Google DeepMind has released WeatherNext — the cyclone forecasting model published in Nature — making its trained weights publicly available and providing a lightweight Colab-ready version.

DeepMind open-sources WeatherNext cyclone model, lowering compute barrier for storm forecasting

Google DeepMind has released WeatherNext — the cyclone forecasting model it described in Nature — and made the trained weights publicly available. The release includes a compact "mini" version that can be run in Google Colab, allowing users to test the model without large-scale compute resources.

Performance and efficiency

According to DeepMind, WeatherNext reaches state-of-the-art accuracy for storm track, intensity, and wind predictions. The company reports the model effectively buys forecasters an extra day of usable warning time: its three-day forecast matches the accuracy older models achieved for two days. The model also operates on much coarser spatial data than conventional numerical models — DeepMind mentions roughly 100× coarser resolution — which substantially reduces computational demand.

Real-world use: Hurricane Melissa, 2025

DeepMind says WeatherNext has already been used operationally: it aided the National Hurricane Center in flagging rapid intensification of Hurricane Melissa in 2025. This example suggests the model's signals can be useful in live forecasting situations, not only in retrospective evaluations.

Why this matters

Historically, running the most advanced storm models required supercomputers or significant national resources, putting them out of reach for many small agencies and low-income countries. By publishing the model weights and offering a lightweight Colab-ready variant, DeepMind lowers the financial and technical barriers. Smaller weather services, regional disaster-response centers, and institutions in developing countries can potentially deploy state-of-the-art cyclone forecasts without investing in large on-premise supercomputing infrastructure.

Limitations and next steps

Although WeatherNext uses coarser input data and can run on lighter hardware, operational adoption still requires local data integration, oversight, and validation.
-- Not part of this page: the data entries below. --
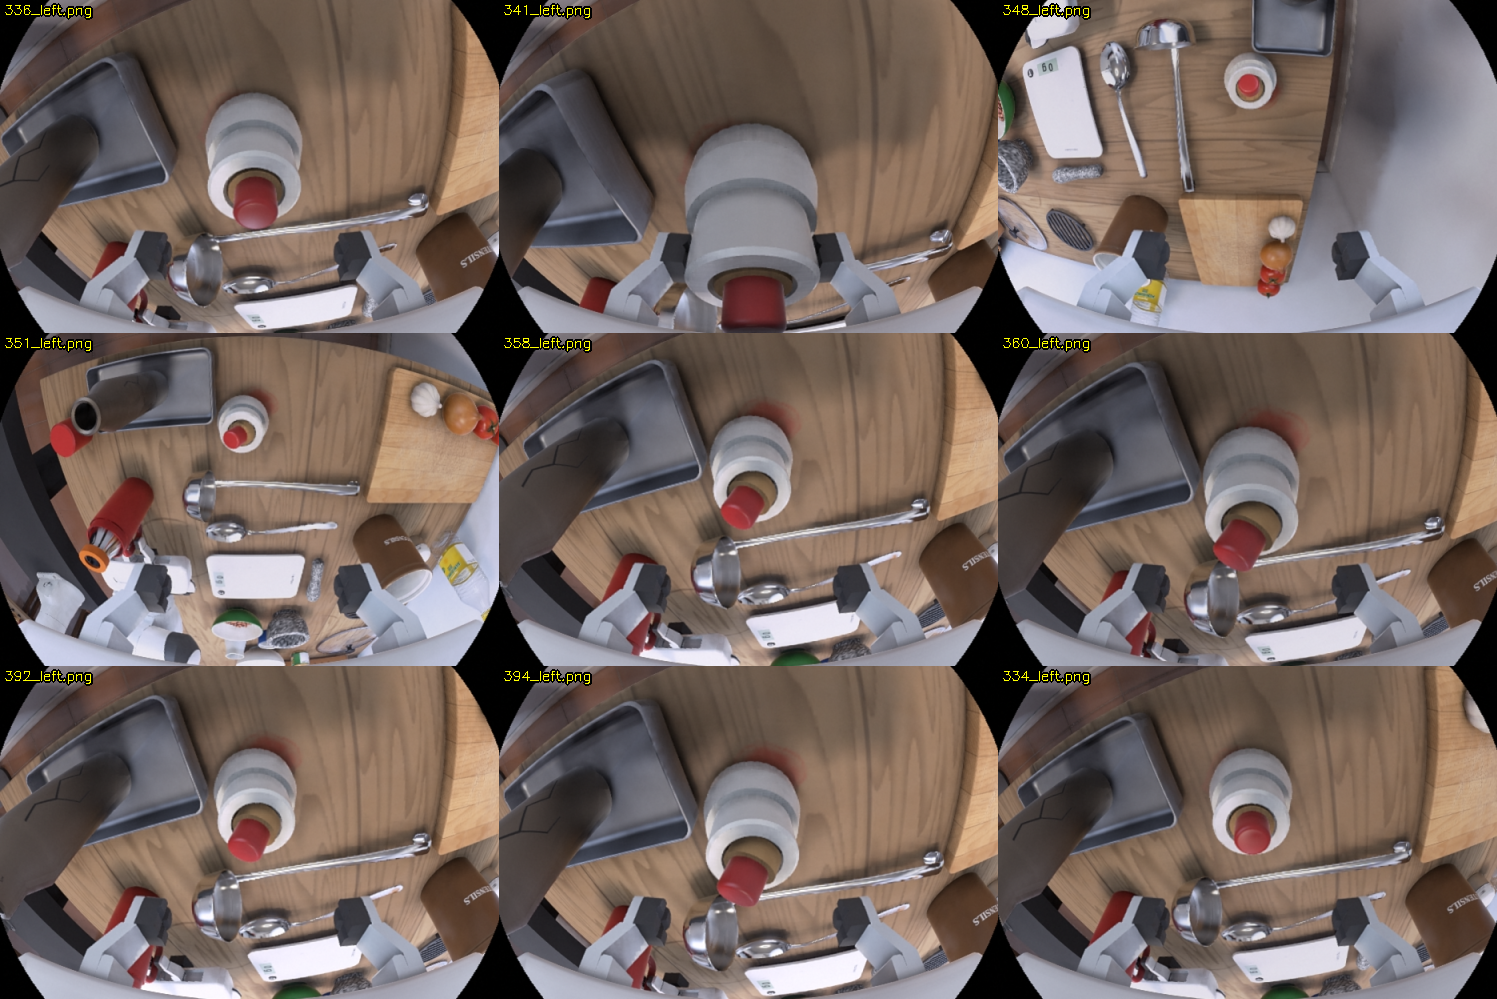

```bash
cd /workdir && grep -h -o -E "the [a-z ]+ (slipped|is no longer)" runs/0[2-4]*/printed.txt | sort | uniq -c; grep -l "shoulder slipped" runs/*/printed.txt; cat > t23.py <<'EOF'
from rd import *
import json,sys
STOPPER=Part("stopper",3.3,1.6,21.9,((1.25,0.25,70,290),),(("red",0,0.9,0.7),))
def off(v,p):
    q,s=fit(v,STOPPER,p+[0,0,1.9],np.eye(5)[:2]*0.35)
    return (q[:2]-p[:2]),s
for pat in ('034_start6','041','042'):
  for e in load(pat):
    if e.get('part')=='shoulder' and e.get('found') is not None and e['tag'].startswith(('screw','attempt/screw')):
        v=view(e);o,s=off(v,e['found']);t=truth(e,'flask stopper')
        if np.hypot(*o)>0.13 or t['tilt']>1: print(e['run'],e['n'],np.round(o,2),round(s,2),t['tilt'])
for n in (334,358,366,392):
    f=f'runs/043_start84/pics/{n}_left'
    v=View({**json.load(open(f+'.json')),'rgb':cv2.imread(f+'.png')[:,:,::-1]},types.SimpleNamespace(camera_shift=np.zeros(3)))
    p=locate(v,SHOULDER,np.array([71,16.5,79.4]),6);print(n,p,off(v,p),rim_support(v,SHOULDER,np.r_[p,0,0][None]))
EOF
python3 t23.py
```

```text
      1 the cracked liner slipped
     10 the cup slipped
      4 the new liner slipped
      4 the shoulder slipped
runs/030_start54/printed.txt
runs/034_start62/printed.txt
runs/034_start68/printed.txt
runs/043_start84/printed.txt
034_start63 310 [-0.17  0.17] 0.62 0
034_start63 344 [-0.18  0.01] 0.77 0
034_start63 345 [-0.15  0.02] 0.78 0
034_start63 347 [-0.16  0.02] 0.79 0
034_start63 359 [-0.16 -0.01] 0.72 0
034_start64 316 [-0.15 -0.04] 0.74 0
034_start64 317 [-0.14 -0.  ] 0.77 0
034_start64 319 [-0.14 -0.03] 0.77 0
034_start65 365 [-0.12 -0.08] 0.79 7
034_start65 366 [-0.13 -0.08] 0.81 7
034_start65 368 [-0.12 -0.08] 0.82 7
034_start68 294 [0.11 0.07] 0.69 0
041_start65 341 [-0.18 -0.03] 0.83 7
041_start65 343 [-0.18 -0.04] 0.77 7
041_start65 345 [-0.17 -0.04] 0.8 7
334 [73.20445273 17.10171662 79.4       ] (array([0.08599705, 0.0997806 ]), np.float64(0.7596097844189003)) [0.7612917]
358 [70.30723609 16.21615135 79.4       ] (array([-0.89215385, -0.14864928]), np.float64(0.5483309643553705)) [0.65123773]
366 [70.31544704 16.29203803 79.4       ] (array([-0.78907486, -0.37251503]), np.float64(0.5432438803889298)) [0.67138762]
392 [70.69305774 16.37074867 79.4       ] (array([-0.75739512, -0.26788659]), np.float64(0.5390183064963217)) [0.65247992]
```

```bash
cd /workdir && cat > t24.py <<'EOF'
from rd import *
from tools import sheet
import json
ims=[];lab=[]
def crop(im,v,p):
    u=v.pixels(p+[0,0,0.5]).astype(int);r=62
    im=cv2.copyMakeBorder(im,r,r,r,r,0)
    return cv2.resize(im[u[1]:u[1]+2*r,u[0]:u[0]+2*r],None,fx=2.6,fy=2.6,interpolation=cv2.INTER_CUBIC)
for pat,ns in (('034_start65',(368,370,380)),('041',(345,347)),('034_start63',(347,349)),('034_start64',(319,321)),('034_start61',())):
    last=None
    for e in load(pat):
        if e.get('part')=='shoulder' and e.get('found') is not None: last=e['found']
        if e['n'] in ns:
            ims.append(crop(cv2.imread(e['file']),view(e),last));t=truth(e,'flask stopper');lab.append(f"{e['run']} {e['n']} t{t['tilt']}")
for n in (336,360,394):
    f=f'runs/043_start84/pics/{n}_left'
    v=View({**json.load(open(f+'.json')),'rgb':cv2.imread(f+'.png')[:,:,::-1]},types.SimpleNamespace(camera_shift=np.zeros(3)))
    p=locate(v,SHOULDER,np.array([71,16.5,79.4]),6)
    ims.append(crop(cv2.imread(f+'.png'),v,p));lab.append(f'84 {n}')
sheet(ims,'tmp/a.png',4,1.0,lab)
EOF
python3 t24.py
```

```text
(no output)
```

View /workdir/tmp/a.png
The public release enables agencies and researchers to compare, adapt, and fine-tune the model for local conditions, but real-world implementation will involve further testing and integration into forecasting workflows.

Summary

Making WeatherNext's weights and a runnable mini version publicly available is a significant step toward democratizing advanced storm forecasting: DeepMind has lowered a key cost barrier that previously limited access to cutting-edge cyclone prediction.